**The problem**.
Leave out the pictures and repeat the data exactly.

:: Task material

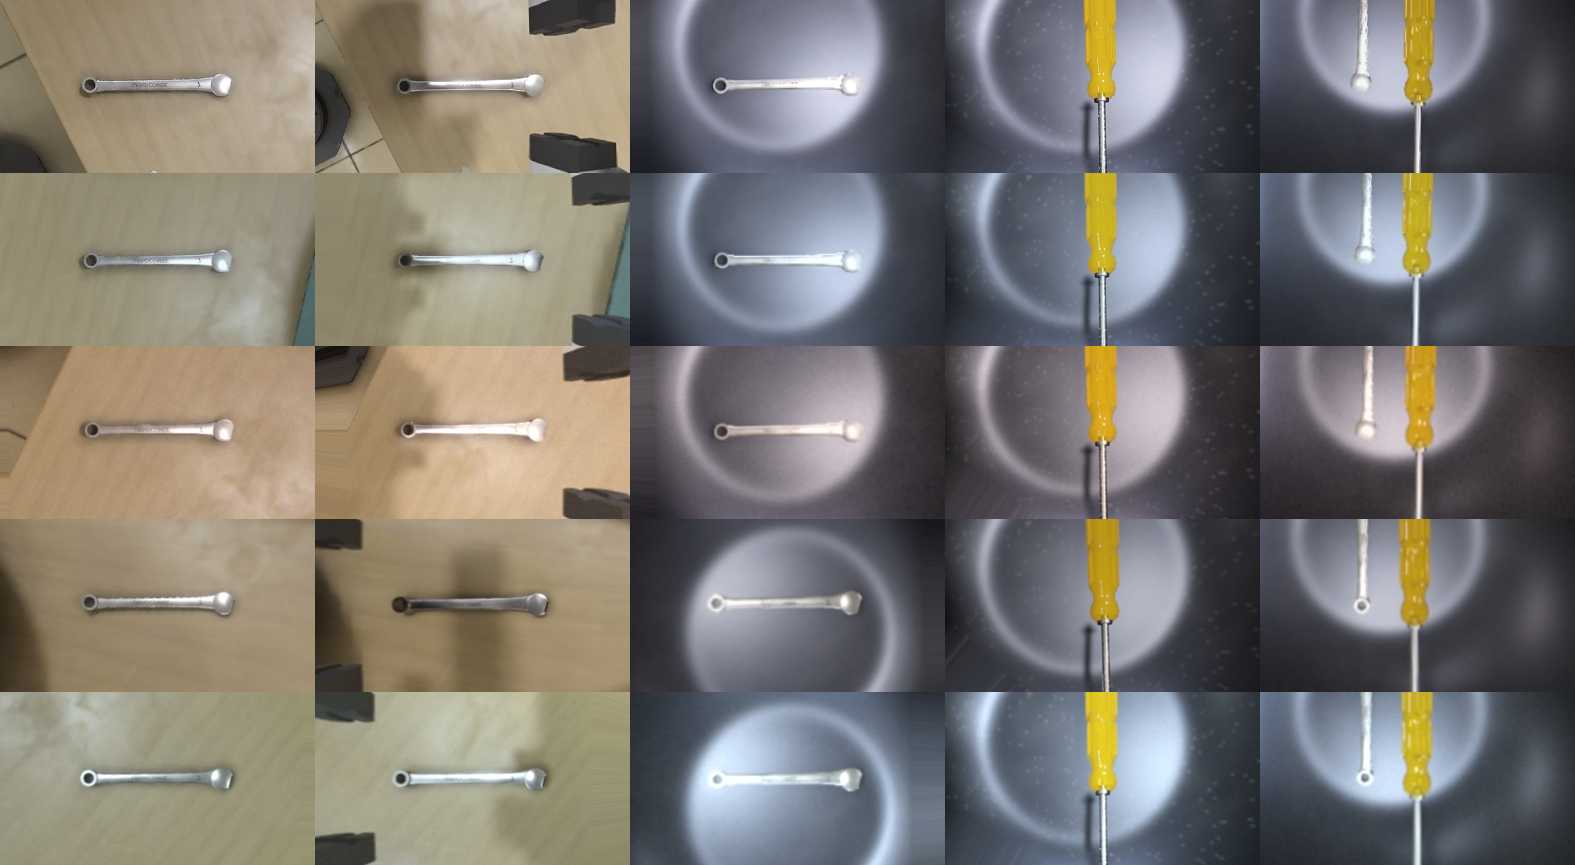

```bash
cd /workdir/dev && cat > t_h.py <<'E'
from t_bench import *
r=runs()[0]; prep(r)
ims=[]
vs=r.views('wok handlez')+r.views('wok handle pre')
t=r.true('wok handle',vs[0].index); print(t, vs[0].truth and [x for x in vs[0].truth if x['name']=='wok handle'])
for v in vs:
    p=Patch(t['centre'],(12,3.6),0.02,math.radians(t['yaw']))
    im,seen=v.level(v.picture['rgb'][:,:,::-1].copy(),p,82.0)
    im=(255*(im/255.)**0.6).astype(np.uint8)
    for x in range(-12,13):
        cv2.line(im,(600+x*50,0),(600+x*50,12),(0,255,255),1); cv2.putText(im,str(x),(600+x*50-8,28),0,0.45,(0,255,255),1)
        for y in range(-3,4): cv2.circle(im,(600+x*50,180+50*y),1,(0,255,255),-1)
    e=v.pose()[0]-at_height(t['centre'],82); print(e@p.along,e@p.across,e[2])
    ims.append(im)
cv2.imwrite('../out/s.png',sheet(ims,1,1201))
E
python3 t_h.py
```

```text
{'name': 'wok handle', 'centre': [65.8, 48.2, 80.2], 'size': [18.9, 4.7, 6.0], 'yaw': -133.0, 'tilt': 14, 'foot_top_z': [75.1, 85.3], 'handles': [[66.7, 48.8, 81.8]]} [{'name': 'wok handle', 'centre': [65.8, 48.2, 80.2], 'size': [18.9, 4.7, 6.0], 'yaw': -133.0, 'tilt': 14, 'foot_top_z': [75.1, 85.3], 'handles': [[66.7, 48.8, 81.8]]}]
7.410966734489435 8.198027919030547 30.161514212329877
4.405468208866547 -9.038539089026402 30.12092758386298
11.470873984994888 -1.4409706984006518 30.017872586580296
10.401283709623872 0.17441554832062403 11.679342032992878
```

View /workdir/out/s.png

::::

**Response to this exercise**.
```bash
cd /workdir/dev && cat > t_h.py <<'E'
from t_bench import *
r=runs()[0]; prep(r)
ims=[]
vs=r.views('wok handlez')+r.views('wok handle pre')
t=r.true('wok handle',vs[0].index); print(t, vs[0].truth and [x for x in vs[0].truth if x['name']=='wok handle'])
for v in vs:
    p=Patch(t['centre'],(12,3.6),0.02,math.radians(t['yaw']))
    im,seen=v.level(v.picture['rgb'][:,:,::-1].copy(),p,82.0)
    im=(255*(im/255.)**0.6).astype(np.uint8)
    for x in range(-12,13):
        cv2.line(im,(600+x*50,0),(600+x*50,12),(0,255,255),1); cv2.putText(im,str(x),(600+x*50-8,28),0,0.45,(0,255,255),1)
        for y in range(-3,4): cv2.circle(im,(600+x*50,180+50*y),1,(0,255,255),-1)
    e=v.pose()[0]-at_height(t['centre'],82); print(e@p.along,e@p.across,e[2])
    ims.append(im)
cv2.imwrite('../out/s.png',sheet(ims,1,1201))
E
python3 t_h.py
```

```text
{'name': 'wok handle', 'centre': [65.8, 48.2, 80.2], 'size': [18.9, 4.7, 6.0], 'yaw': -133.0, 'tilt': 14, 'foot_top_z': [75.1, 85.3], 'handles': [[66.7, 48.8, 81.8]]} [{'name': 'wok handle', 'centre': [65.8, 48.2, 80.2], 'size': [18.9, 4.7, 6.0], 'yaw': -133.0, 'tilt': 14, 'foot_top_z': [75.1, 85.3], 'handles': [[66.7, 48.8, 81.8]]}]
7.410966734489435 8.198027919030547 30.161514212329877
4.405468208866547 -9.038539089026402 30.12092758386298
11.470873984994888 -1.4409706984006518 30.017872586580296
10.401283709623872 0.17441554832062403 11.679342032992878
```

View /workdir/out/s.png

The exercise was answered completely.